En dégelant le corps électoral en Kanaky / Nouvelle-Calédonie, le gouvernement provoque le peuple kanak en donnant le droit de vote aux Français récemment installés. La France avait pourtant réglé le débat sur la colonisation au siècle dernier en accordant leur souveraineté aux peuples jadis colonisés. Emmanuel Macron, tout jeune président de la République, parlait directement de “crime contre l’humanité” et de “barbarie” en évoquant la colonisation.
Alors que même l’Organisation des Nations-unis reconnaît la Kanaky comme un territoire à décoloniser depuis longtemps, la France joue un jeu très dangereux. Comment interpréter ces annonces autrement que comme une énième insulte ? Emmanuel Macron était pourtant prévenu. Le maintien coûte que coûte du troisième référendum pendant la pandémie de Covid-19 avait été un affront. Le référendum a été boycotté par les indépendantistes.
Il y a 30 ans, un processus de décolonisation a été entamé entre les deux parties, et entériné dans l’accord dit de Nouméa. La France vient, avec ses gros sabots, de le piétiner. Le gouvernement a par la même occasion embrasé le peuple kanak qui se mobilise avec force depuis. S’il voulait mettre le feu aux poudres, le gouvernement ne s’en serait pas pris différemment. Le rapporteur du projet de loi constitutionnelle pour modifier le corps électoral est un député connu pour ses positions anti-indépendantistes, Nicolas Metzdorf.

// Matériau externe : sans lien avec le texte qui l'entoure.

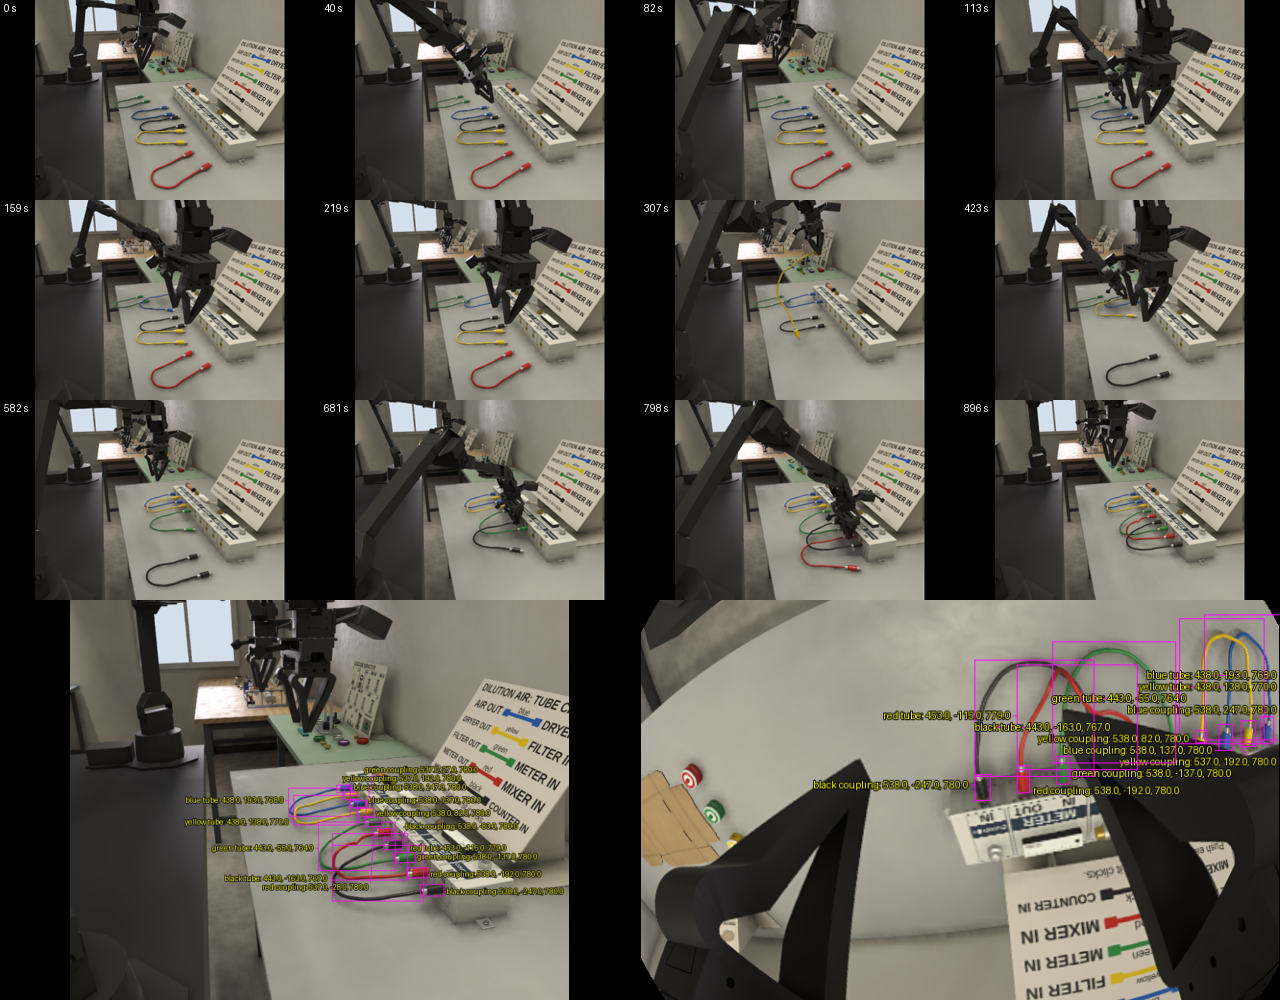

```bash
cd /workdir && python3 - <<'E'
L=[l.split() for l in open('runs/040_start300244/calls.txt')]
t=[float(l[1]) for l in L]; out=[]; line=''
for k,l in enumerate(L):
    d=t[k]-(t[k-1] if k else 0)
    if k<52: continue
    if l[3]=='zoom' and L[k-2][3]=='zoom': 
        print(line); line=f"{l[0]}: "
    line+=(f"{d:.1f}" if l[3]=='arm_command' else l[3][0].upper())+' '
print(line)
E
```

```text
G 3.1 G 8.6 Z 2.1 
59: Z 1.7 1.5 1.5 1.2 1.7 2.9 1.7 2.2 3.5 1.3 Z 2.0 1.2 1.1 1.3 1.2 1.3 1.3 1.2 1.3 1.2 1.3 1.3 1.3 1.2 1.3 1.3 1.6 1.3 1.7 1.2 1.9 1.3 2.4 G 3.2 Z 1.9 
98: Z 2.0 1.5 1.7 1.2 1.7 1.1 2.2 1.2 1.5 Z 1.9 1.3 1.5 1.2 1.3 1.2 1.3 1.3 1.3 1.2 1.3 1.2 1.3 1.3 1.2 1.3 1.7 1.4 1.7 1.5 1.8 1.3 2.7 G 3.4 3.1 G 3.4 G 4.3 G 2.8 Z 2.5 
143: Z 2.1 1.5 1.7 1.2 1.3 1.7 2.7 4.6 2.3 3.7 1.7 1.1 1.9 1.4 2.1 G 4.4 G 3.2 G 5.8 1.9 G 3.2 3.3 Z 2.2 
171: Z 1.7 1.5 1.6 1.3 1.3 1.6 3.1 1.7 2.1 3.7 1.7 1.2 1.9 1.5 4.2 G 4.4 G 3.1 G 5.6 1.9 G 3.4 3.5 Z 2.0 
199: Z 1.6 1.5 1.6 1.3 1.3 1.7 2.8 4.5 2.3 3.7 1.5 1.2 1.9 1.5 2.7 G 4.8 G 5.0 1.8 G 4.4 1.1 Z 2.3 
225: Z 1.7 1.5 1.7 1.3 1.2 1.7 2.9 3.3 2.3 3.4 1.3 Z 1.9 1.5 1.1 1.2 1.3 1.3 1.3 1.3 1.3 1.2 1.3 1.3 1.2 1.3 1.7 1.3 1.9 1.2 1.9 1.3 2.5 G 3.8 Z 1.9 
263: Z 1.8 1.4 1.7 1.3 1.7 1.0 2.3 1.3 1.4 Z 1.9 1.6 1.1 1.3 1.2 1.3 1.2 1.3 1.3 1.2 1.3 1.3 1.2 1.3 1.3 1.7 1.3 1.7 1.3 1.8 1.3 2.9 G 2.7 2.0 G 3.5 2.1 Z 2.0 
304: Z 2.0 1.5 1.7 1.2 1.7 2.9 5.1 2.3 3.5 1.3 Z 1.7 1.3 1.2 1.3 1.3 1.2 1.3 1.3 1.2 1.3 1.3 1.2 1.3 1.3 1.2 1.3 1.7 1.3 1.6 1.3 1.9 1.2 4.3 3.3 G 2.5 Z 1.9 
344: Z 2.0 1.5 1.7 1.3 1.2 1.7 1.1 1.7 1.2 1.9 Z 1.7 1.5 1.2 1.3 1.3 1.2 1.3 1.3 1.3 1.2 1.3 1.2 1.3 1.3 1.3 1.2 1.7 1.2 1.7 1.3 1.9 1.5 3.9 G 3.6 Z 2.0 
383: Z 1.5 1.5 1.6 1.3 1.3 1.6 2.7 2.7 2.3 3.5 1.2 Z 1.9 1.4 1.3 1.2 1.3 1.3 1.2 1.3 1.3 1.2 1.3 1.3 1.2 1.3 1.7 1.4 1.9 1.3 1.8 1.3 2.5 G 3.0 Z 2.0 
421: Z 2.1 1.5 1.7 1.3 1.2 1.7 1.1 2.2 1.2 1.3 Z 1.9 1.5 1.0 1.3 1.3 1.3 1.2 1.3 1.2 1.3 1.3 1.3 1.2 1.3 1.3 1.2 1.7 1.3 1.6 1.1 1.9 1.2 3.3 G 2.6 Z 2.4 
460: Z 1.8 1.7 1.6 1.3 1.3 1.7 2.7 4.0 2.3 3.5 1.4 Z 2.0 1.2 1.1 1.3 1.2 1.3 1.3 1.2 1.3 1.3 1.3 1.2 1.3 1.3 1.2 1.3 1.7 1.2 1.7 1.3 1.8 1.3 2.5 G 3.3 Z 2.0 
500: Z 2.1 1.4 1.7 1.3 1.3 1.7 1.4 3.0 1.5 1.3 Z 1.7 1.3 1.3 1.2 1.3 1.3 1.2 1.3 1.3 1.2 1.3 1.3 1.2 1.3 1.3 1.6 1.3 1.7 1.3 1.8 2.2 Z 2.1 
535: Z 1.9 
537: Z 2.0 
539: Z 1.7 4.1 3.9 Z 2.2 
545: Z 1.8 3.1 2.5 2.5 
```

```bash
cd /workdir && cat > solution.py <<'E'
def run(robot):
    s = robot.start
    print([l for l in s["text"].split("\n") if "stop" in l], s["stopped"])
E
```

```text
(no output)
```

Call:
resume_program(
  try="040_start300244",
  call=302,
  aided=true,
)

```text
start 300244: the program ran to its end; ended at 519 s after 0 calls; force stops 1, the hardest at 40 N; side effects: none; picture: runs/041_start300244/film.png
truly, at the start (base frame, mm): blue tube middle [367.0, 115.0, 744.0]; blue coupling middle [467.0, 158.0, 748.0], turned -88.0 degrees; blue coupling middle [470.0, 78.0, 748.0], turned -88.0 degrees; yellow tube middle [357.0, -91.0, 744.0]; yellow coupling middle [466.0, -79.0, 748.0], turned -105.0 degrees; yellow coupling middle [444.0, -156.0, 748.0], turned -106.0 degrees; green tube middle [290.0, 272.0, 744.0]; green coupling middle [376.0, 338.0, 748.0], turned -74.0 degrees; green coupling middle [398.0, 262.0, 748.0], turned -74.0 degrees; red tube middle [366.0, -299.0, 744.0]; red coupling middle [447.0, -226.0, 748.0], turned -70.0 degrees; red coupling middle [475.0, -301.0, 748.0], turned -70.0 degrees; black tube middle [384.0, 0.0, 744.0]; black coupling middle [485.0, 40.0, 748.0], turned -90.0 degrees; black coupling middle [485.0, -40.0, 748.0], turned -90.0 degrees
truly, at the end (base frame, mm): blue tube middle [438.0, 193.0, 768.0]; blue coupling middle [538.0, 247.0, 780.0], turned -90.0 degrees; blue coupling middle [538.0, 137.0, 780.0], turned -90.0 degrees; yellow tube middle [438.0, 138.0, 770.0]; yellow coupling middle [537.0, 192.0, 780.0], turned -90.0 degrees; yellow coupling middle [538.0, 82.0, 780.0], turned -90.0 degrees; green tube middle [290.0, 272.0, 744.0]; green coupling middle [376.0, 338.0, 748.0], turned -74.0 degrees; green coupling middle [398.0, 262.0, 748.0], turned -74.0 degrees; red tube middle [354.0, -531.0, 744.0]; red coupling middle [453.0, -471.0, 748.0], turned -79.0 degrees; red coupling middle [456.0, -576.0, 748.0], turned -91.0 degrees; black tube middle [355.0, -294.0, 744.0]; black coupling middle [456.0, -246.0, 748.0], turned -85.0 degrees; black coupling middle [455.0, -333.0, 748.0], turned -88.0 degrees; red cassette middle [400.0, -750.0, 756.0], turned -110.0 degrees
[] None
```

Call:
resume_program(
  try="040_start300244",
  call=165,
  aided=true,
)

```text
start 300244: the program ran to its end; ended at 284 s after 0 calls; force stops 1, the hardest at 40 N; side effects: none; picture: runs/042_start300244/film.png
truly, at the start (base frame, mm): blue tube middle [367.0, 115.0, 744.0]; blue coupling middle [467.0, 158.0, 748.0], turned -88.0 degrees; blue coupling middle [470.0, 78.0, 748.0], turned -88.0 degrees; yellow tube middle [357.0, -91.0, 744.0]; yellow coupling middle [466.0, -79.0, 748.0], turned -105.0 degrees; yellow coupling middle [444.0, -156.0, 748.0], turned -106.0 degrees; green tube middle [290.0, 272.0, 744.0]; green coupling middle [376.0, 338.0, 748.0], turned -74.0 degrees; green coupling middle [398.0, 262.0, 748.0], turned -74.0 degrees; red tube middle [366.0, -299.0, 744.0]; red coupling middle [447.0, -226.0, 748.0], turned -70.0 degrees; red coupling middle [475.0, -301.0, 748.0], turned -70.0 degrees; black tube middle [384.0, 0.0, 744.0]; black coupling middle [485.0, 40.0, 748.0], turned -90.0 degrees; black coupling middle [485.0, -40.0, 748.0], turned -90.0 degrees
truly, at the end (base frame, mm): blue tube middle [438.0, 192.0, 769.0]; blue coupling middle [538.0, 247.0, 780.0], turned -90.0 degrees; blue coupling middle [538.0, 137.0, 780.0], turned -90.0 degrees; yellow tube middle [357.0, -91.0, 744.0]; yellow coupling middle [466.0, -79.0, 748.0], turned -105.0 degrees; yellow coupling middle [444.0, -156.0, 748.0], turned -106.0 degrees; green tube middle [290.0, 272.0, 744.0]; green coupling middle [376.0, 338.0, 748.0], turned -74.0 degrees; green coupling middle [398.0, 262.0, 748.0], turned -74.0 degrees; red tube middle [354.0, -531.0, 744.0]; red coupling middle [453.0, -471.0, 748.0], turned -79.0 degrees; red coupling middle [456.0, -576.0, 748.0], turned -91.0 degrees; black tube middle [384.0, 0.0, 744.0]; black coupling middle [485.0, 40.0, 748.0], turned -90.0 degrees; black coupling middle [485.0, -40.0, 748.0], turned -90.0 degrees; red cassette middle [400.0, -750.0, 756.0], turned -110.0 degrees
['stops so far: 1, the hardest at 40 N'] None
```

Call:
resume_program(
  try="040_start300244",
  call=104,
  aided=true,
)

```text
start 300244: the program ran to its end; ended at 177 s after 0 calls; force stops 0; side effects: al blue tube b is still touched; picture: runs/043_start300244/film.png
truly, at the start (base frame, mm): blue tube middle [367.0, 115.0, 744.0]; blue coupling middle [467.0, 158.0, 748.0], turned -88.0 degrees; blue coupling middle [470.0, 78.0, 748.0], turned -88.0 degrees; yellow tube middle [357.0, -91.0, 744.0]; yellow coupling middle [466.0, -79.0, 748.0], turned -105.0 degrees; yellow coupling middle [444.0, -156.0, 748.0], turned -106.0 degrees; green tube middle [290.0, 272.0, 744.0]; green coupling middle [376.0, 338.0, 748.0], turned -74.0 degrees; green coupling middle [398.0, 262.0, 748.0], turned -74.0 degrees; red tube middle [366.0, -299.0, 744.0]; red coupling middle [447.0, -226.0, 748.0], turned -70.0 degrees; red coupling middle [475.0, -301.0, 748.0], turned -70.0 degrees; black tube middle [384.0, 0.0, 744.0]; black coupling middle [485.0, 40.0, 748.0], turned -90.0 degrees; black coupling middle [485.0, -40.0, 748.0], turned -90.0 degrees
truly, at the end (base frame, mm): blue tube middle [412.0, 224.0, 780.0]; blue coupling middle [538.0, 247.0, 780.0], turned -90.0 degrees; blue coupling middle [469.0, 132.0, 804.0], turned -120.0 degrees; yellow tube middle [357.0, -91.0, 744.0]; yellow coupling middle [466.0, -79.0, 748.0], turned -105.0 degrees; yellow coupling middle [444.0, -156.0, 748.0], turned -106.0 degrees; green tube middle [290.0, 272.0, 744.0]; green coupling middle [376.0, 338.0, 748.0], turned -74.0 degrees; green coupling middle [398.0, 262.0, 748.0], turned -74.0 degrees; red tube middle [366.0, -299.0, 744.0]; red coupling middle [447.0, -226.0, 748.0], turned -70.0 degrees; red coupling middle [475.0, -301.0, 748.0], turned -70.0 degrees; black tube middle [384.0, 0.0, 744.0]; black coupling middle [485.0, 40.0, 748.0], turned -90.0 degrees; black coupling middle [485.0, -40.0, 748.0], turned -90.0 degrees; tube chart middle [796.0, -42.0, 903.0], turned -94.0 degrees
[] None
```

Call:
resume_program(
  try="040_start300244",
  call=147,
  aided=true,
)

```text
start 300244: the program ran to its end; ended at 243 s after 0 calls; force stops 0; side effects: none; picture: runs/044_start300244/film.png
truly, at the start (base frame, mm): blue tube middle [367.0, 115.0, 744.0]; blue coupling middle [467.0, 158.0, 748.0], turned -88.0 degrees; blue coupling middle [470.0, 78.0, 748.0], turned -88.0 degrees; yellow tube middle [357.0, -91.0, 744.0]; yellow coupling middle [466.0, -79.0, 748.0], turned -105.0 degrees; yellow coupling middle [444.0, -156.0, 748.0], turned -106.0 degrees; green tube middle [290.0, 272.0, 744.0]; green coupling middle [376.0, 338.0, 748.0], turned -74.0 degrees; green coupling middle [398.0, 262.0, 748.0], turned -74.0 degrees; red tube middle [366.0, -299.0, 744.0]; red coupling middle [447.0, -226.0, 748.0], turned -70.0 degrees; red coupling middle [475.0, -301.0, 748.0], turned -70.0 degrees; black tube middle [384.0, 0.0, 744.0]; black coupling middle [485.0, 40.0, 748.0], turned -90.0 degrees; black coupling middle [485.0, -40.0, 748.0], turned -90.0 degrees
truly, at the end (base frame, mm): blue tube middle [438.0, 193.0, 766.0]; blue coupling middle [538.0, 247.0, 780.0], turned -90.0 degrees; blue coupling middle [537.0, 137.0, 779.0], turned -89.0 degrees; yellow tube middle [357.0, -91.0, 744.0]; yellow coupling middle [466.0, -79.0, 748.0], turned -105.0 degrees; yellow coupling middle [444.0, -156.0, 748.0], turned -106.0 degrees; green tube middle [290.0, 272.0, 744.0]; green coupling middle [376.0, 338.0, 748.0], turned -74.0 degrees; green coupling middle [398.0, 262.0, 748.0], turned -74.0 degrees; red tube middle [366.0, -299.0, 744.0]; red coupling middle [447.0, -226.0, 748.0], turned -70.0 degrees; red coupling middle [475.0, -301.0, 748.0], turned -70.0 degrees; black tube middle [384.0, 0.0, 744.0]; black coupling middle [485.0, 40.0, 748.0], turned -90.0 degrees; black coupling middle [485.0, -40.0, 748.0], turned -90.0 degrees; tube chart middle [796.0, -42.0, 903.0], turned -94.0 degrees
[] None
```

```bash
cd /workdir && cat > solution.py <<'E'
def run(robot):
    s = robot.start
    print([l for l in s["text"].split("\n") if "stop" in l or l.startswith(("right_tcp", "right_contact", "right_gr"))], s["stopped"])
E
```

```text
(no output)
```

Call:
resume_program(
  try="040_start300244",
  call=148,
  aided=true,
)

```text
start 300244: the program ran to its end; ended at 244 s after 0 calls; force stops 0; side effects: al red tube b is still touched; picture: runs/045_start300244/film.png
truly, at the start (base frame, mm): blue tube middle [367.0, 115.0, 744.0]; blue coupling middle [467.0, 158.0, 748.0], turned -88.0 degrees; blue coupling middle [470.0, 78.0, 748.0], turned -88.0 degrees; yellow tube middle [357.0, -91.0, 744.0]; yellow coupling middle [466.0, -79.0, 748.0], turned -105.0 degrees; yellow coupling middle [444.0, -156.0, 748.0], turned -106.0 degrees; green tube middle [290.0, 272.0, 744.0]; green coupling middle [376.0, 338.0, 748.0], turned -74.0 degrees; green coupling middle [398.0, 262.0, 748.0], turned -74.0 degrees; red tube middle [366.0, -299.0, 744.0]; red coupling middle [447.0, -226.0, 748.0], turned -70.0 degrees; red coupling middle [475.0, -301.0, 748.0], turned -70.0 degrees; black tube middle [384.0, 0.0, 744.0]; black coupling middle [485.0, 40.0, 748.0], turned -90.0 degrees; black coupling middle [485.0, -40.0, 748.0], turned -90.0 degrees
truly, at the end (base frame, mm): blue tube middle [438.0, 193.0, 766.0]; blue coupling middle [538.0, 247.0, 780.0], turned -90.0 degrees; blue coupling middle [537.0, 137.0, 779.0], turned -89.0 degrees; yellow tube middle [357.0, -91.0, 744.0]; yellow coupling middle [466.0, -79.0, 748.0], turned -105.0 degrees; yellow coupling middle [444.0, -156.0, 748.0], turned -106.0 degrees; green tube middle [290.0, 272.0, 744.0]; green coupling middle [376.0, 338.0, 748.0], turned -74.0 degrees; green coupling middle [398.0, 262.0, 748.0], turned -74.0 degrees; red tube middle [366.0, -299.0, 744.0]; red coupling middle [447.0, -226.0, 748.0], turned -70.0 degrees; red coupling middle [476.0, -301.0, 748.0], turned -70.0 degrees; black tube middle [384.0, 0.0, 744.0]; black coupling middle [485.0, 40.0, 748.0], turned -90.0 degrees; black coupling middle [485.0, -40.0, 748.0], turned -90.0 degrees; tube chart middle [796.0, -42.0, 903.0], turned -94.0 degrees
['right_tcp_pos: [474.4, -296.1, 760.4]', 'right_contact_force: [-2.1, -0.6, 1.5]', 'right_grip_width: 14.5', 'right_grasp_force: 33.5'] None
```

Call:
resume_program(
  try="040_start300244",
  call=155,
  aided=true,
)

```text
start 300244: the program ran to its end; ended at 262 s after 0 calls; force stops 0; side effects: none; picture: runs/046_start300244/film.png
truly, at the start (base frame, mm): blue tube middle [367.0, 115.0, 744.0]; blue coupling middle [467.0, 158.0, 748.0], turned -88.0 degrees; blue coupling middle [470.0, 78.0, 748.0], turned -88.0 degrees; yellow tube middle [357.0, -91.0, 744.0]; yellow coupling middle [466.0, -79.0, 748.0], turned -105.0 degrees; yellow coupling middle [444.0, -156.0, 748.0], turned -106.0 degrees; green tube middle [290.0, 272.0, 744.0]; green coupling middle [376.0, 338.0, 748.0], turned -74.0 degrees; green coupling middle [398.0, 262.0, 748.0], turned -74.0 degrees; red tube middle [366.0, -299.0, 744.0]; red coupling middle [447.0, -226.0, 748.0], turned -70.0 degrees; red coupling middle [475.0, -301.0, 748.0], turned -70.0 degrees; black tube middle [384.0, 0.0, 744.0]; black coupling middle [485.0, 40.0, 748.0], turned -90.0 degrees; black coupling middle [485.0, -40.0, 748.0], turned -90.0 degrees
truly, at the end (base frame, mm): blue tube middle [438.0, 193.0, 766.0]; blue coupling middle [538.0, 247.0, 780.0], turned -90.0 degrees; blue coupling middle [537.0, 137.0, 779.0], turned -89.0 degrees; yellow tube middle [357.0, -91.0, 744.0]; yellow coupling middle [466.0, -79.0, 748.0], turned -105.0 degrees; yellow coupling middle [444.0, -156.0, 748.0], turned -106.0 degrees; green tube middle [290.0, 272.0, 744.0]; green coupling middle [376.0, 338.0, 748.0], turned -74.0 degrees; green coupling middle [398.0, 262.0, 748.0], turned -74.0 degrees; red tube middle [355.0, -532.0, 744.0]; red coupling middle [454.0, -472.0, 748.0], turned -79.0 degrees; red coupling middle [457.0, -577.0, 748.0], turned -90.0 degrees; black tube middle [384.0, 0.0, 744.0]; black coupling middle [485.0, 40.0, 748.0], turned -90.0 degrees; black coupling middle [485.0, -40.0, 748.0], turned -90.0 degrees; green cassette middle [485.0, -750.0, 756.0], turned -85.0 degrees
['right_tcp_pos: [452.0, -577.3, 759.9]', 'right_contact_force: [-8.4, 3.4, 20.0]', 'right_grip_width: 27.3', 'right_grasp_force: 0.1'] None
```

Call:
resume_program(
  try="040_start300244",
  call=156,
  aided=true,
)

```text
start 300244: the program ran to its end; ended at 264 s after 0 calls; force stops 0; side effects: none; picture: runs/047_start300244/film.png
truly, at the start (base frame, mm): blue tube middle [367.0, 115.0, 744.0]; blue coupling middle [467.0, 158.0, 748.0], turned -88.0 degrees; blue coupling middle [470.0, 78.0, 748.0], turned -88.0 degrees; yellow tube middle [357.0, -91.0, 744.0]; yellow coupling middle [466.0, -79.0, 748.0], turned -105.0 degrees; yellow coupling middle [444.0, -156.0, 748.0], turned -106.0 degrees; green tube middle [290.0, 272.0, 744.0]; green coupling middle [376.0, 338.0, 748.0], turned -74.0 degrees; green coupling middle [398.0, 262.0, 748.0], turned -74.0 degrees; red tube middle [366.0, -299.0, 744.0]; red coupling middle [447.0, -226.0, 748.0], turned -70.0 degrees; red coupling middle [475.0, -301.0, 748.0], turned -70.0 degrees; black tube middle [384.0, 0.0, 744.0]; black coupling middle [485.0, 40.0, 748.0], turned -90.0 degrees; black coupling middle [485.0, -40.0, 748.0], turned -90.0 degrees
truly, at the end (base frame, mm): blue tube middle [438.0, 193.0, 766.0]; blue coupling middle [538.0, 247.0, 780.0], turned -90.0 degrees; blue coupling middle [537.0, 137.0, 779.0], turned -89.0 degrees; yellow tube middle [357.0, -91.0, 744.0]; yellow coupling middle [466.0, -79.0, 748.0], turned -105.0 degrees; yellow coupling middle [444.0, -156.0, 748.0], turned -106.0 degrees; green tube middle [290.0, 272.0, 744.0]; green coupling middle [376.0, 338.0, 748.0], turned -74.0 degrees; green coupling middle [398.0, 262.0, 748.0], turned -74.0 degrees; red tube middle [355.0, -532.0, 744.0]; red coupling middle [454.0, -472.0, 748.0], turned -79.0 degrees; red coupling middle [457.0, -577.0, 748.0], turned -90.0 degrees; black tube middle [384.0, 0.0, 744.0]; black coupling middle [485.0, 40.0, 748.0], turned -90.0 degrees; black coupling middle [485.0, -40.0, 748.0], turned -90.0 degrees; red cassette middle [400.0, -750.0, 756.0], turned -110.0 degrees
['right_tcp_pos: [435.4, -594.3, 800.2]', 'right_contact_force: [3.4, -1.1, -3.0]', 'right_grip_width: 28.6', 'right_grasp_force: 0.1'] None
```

Le gouvernement s’assoit sur l’histoire et les leçons du passé. En 1972, le gaulliste Pierre Messmer indiquait déjà, toute honte bue, qu’il fallait permettre aux Français d’habiter en Nouvelle-Calédonie pour petit à petit changer le corps électoral et noyer les volontés indépendantistes des kanaks. Les provocations de Paris ont déjà fait couler trop de sang sur la Caillou. Le gouvernement doit revoir sa copie avant que de nouveaux drames ne se produisent. Les revendications kanaks sont légitimes. La France doit être à la hauteur de l’Histoire.